The core technical solution is a set of ‘‘constitutional classifiers’’—lightweight natural language classifiers trained on synthetic data generated by large models themselves. One classifier inspects the entire user input, another evaluates the model’s real-time output, and the model itself may still refuse based on its internal safety training. The classifiers are guided by a ‘‘constitution’’ of rules that enumerate categories of harmful requests (such as methods for weapons of mass destruction) and benign ones (such as writing poetry). By generating thousands of synthetic variations of each category, the team produces a large, flexible dataset that can be updated instantly whenever new threats appear.

In a public red-teaming demonstration, eight specific high-risk questions were released to external testers. Without the new defenses, universal jailbreaks could be found within minutes; with constitutional classifiers, it took over 3,750 hours of collective effort before a single universal bypass was discovered. Meanwhile, false refusals of benign queries dropped from over 40% to under 0.4% on real production traffic.

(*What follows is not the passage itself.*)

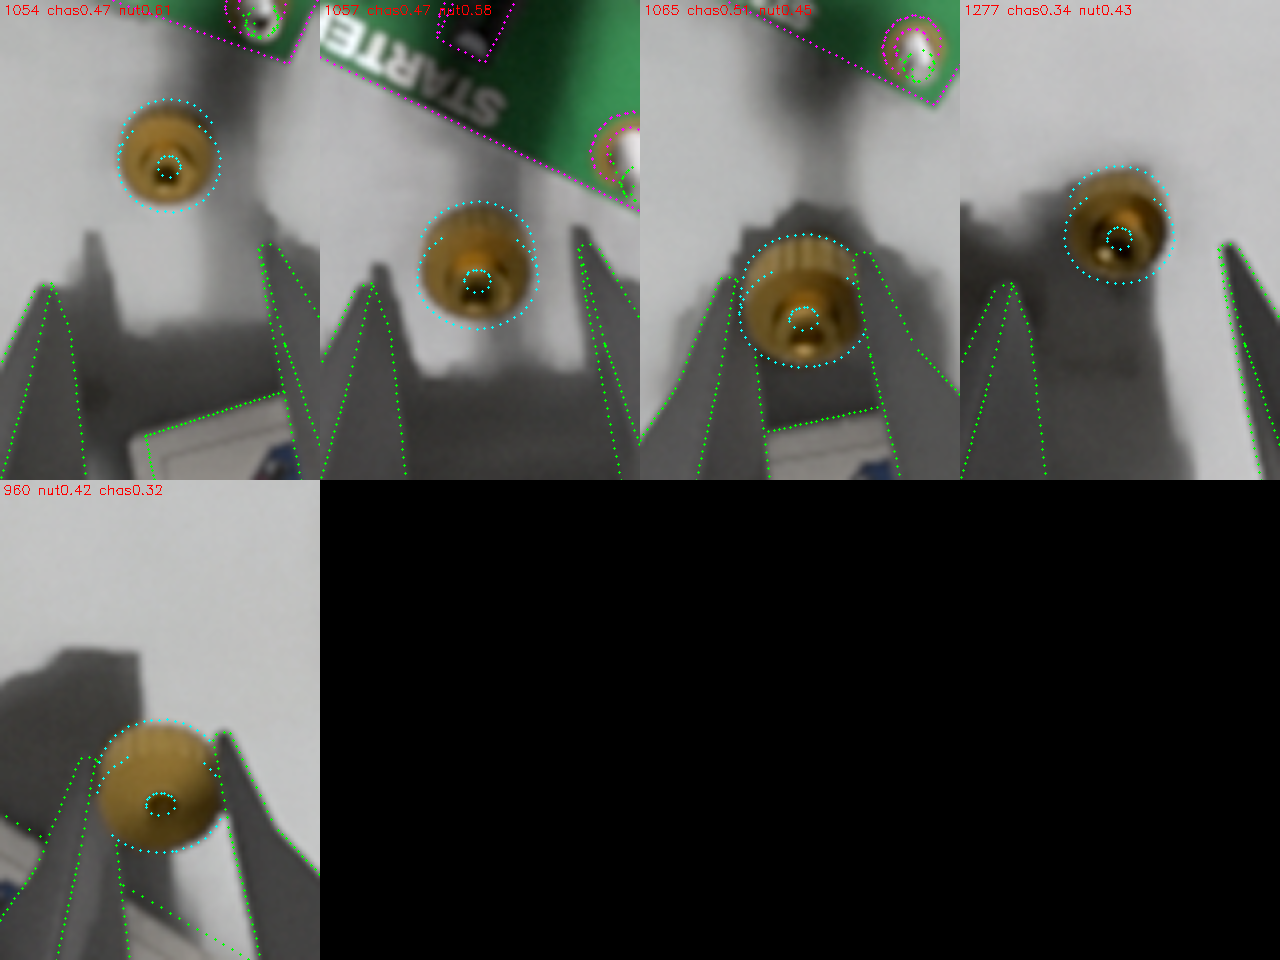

The researchers stress that this represents a significant improvement rather than a final solution—they recommend ongoing rapid-response processes, offline monitoring, bug bounty programs, and human review of flagged outputs to maintain safety. They frame this work within Anthropic’s Responsible Scaling Policy, which mandates sufficient jailbreak robustness before deploying models with new capabilities. The presentation concludes with reflections on the research process, lessons learned about engineering under fixed safety standards, and the broader challenge of making AI safety research practical and deployable.